The truth about self-justification
Don’t we need to defend or explain ourselves from time to time?
When I was in college, it felt as though some of my relationships could be improved. Also, conversations with close family members often didn’t feel as happy or productive as they could be. Thinking it would help, I tried to defend myself by explaining to them how I felt about some personal struggles I faced. In retrospect, I can see that this came across as blaming others. I wasn’t owning up to issues that I could have been praying about but was actually perpetuating the disturbance I felt and negatively affecting those around me. But at the time, I was unaware of this and wondered why I kept hitting a wall in my communications with family and friends.
One day while I was reading Science and Health with Key to the Scriptures by Mary Baker Eddy, the term self-justification hit me like a ton of bricks. The passage implied that this was a sin—an action or thought that would appear to pull us away from God.

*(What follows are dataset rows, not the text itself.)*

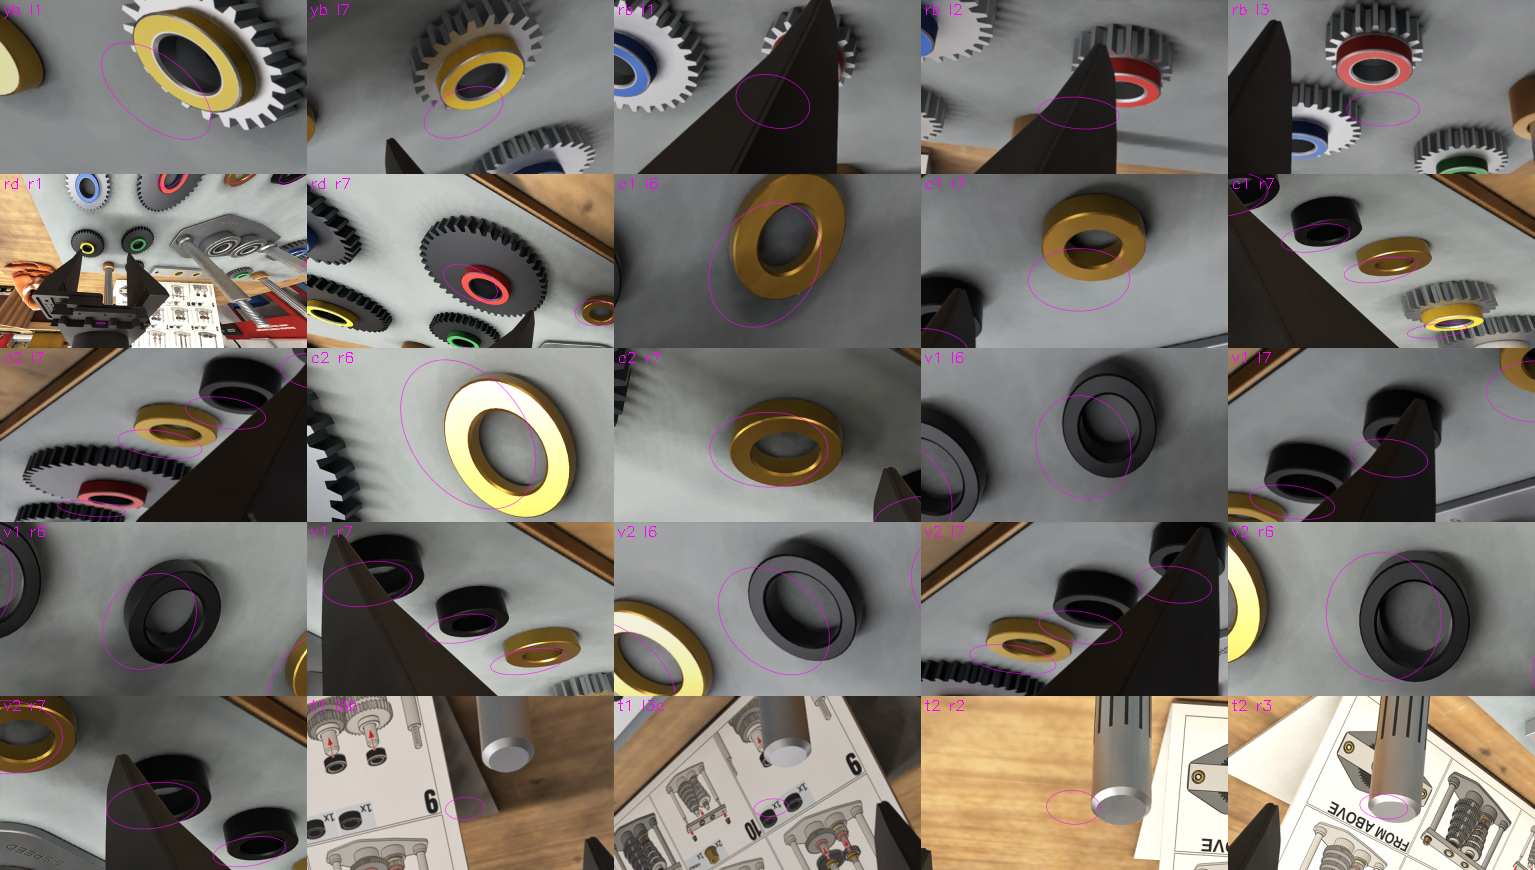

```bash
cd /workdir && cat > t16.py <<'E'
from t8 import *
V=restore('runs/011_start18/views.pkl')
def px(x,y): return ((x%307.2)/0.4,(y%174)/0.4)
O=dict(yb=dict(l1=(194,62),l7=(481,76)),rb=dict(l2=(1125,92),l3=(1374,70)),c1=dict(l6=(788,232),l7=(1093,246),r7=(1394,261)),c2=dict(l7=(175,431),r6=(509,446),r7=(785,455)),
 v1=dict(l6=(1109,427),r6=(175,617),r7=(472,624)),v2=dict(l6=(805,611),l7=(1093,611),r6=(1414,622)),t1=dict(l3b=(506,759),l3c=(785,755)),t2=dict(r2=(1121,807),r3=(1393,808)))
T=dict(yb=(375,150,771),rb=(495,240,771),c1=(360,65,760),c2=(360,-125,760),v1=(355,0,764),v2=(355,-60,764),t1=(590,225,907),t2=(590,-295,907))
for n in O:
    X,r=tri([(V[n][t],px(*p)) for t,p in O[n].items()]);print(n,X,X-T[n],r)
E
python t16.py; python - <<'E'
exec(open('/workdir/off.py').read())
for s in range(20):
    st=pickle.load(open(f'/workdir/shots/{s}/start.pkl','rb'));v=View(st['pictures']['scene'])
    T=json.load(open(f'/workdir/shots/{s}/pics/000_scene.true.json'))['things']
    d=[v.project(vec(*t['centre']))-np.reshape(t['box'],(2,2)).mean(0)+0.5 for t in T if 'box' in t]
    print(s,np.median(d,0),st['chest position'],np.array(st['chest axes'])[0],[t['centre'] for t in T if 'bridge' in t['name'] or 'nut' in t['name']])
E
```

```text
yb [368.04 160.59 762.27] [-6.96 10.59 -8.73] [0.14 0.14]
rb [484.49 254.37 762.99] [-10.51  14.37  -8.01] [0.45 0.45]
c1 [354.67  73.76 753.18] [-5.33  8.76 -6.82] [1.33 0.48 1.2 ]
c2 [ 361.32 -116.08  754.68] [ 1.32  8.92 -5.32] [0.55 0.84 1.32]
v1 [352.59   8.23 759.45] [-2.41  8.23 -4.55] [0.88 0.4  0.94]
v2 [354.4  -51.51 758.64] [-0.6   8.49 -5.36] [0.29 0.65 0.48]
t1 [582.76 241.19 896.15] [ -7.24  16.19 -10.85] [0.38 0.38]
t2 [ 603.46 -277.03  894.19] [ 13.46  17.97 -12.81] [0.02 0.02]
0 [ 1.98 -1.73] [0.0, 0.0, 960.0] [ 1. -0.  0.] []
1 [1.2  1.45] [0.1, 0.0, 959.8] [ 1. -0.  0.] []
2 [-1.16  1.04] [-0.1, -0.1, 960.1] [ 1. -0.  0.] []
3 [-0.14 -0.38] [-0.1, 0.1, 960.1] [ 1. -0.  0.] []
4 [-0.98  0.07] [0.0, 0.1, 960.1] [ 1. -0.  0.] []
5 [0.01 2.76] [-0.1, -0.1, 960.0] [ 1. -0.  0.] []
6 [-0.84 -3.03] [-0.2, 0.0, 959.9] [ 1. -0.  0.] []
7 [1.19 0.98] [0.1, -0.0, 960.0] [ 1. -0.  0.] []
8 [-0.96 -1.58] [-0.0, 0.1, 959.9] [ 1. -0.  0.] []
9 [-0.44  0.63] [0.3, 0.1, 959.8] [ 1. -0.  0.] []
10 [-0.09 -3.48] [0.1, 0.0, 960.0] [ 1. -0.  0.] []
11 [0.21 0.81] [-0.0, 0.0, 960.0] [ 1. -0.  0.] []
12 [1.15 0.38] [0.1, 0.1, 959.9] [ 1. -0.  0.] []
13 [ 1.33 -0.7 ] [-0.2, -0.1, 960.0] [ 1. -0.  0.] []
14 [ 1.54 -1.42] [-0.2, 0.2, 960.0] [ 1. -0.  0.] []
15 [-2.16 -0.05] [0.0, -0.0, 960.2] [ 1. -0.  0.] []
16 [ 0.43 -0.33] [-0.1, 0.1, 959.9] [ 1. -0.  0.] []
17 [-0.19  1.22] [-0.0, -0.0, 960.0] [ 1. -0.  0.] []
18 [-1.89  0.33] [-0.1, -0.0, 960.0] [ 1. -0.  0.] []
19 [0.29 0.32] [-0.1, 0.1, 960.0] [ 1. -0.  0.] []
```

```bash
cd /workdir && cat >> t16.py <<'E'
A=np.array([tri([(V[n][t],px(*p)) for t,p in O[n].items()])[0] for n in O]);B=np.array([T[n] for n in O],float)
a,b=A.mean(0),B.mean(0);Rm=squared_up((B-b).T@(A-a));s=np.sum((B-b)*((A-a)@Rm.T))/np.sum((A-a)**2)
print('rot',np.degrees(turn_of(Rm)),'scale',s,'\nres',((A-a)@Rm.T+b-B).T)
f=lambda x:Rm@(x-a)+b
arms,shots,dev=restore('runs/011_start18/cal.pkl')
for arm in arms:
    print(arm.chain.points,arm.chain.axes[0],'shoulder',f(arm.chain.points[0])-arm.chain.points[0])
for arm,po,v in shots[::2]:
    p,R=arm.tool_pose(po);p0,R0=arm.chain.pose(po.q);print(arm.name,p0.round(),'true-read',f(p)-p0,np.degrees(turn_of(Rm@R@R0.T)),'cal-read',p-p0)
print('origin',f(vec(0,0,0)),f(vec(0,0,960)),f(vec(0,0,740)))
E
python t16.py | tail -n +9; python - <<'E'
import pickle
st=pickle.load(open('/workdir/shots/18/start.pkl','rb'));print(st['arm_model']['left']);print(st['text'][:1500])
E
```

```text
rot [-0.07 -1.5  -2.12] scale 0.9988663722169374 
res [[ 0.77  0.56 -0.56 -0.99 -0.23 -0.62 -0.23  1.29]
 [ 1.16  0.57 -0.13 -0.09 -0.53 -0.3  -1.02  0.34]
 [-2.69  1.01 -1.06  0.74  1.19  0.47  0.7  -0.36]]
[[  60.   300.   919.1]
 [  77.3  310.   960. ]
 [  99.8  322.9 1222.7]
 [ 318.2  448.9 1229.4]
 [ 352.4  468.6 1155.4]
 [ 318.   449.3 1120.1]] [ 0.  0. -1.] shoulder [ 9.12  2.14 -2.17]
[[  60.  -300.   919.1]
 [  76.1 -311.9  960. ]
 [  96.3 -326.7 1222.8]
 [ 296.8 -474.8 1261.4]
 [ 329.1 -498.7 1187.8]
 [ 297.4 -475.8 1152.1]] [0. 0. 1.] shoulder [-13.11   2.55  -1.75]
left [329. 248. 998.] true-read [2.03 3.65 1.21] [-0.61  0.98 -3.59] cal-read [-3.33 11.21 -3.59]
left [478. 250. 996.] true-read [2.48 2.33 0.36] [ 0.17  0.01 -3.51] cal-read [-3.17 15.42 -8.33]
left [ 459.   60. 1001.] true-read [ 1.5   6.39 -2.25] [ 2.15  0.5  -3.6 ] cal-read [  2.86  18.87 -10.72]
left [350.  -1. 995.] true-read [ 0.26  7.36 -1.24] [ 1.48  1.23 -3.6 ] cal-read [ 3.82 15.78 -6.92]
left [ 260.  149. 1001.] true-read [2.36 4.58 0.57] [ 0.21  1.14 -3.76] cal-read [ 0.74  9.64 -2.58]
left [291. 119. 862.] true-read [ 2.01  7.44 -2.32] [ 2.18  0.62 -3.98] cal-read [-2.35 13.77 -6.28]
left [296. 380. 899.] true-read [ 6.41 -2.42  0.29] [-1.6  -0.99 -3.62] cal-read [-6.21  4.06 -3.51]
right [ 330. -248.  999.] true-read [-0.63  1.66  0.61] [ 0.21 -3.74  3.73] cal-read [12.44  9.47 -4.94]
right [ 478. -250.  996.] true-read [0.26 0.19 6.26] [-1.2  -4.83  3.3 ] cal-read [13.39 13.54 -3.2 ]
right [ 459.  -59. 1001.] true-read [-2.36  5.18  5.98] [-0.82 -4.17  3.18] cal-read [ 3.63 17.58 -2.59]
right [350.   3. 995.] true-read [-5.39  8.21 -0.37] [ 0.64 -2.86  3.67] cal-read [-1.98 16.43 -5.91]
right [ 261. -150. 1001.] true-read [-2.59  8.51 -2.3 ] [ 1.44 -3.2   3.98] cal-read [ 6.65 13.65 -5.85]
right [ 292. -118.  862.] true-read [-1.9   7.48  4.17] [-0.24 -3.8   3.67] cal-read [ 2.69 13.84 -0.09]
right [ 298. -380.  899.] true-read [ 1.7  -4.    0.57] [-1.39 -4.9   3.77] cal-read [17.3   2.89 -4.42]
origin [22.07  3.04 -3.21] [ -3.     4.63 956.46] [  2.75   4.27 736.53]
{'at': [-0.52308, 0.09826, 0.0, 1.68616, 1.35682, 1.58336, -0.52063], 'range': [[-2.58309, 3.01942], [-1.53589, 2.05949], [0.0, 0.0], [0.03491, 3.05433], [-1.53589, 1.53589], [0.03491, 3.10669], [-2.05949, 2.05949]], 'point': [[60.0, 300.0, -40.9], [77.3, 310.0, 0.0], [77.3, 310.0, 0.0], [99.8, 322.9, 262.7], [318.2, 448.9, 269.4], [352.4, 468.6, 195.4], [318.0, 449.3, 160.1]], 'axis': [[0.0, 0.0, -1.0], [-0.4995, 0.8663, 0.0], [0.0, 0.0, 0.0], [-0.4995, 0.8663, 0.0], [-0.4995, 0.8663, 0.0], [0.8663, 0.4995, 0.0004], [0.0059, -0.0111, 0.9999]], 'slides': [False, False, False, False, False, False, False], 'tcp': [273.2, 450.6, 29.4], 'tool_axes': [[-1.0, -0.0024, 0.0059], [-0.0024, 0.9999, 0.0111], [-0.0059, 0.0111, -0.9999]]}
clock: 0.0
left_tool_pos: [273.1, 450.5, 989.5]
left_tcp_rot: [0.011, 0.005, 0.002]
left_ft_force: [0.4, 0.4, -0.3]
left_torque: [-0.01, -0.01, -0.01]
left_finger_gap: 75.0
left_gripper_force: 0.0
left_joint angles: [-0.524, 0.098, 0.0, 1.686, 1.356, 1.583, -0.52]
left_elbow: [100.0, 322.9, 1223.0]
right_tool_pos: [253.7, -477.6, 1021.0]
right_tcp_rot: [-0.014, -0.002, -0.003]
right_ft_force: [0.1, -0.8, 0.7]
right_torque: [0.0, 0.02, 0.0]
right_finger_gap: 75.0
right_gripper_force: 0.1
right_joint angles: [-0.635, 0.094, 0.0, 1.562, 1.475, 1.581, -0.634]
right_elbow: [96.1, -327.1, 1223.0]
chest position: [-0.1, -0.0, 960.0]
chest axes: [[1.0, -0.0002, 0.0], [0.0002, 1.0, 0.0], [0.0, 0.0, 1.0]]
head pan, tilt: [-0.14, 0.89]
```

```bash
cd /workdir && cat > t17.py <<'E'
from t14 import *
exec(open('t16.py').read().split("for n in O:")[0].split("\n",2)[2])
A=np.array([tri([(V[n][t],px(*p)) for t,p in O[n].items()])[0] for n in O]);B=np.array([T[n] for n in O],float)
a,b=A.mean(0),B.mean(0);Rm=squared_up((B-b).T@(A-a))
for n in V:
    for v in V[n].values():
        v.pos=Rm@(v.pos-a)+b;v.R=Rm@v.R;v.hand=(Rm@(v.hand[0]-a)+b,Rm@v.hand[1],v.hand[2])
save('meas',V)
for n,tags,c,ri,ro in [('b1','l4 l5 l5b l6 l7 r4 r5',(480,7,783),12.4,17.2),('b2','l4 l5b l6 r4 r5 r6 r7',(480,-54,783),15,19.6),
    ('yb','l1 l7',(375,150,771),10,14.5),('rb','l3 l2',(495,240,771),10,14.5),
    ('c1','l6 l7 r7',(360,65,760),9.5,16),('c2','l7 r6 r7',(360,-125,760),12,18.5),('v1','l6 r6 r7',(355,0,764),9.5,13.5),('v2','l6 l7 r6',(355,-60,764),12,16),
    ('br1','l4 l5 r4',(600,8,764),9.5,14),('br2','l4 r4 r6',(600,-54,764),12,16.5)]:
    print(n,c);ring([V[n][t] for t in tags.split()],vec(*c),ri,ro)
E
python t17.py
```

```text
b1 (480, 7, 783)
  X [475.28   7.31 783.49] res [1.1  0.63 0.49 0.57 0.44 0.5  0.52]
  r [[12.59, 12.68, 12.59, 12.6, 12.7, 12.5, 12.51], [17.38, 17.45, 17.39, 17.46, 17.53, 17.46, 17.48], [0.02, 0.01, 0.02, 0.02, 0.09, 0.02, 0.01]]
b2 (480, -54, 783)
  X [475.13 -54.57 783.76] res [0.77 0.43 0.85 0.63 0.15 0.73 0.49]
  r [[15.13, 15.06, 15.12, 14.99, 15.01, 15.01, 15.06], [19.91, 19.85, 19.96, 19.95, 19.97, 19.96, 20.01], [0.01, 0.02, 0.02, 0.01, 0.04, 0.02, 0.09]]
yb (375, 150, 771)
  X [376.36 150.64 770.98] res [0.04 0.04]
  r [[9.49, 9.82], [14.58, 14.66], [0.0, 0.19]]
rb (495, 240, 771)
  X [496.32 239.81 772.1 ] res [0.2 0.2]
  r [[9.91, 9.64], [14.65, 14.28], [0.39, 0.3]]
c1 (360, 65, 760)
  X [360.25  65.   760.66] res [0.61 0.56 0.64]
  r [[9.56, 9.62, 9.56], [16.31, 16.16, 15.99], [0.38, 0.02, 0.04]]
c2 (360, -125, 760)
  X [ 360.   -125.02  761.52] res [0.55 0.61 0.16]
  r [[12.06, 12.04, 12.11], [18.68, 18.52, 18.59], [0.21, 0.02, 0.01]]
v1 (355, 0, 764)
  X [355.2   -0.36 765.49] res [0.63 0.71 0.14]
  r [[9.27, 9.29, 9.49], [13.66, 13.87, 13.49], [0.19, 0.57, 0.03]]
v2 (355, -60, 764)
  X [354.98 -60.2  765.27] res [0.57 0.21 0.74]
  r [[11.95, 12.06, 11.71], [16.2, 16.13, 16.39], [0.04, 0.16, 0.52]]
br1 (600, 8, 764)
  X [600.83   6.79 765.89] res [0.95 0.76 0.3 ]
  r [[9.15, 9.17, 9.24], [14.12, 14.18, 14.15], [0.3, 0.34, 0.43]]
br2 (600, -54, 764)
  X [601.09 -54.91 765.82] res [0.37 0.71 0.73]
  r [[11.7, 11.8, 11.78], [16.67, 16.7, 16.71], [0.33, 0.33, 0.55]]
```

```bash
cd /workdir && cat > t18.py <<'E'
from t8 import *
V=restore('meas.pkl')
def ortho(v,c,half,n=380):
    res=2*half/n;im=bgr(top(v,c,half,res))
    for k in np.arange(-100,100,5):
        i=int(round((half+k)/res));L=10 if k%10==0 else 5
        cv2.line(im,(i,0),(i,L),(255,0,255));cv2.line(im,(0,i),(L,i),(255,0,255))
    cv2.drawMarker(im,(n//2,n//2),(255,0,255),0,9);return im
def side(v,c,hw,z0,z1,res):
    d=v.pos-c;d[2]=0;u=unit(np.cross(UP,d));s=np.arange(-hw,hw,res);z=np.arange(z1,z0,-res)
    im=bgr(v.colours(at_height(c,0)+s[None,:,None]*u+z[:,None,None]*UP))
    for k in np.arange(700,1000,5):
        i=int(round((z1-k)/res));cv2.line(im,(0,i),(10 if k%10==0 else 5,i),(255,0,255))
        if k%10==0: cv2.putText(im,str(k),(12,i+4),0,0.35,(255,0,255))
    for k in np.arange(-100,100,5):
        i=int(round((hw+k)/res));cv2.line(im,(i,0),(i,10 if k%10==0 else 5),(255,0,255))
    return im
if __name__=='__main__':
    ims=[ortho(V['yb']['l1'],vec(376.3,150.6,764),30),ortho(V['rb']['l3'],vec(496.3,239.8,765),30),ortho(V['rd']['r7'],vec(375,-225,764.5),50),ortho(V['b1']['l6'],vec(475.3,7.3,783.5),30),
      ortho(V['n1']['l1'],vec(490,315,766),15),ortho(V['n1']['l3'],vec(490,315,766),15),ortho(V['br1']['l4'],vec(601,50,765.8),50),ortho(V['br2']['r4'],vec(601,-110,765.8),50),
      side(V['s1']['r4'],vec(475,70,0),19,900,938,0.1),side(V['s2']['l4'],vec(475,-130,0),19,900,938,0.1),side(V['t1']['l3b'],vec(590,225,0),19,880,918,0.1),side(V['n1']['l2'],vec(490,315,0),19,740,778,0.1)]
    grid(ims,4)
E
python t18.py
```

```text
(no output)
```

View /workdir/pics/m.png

I was shocked. Why is self-justification wrong? Don’t we need to defend or explain ourselves from time to time?
As I prayed for an answer, I came across a reminiscence by one of Mrs. Eddy’s early students, who had similar feelings before recognizing that justifying ourselves is actually a form of revenge, an action that Christian Science describes as “inadmissible” (see Science and Health, p. 22). Janette Weller wrote, “It seemed to me that I could not endure to be misjudged and misunderstood. This intense longing for self-justification kept up for many months [until], suddenly, at a Sunday service, the thought came to me that my justification would mean another’s condemnation, and a new light dawned in my consciousness. I was then and there convinced that a desire for self-justification was the highest sense of revenge one could entertain” (We Knew Mary Baker Eddy, Expanded Edition, Vol. II, p. 54).
Certain words or actions that recalled painful memories would trigger extreme anxiety in me—what today might be called a panic attack.
Self-justification is mentioned six times in Mrs. Eddy’s published writings. In one instance, she says, “In patient obedience to a patient God, let us labor to dissolve with the universal solvent of Love the adamant of error,—self-will, self-justification, and self-love,—which wars against spirituality and is the law of sin and death” (Science and Health, p. 242).
I came to realize that trying to defend a wrong or selfish action—even in something as minor as being late for a meeting—is actually attempting to justify error instead of seeing ourselves as God’s reflection or image, as the Bible says we are. It accepts that something unlike God can exist and have an identity. It serves self, not God—the only true Ego—and denies our true identity as God’s perfect reflection.
As we instead see ourselves in prayer as the flawless creation of divine Love, we realize that there is no need to attempt to justify error or make it a reality. The fear of being an erring human being separated from God—or losing face—falls away, and we are more loving because of it.
Beginning when I was young, certain words or actions that recalled painful memories would trigger extreme anxiety in me—what today might be called a panic attack. Without realizing it, I sometimes took my suffering out on people close to me and didn’t treat them as kindly as I normally would have. I felt angry with the other person because my perception in those moments was that it was their fault I was going through so much pain. But through this new understanding of the false basis of self-justification, I came to see that this pain was no one’s fault, and that I should pray to gain a better understanding of what I truly am as God’s expression.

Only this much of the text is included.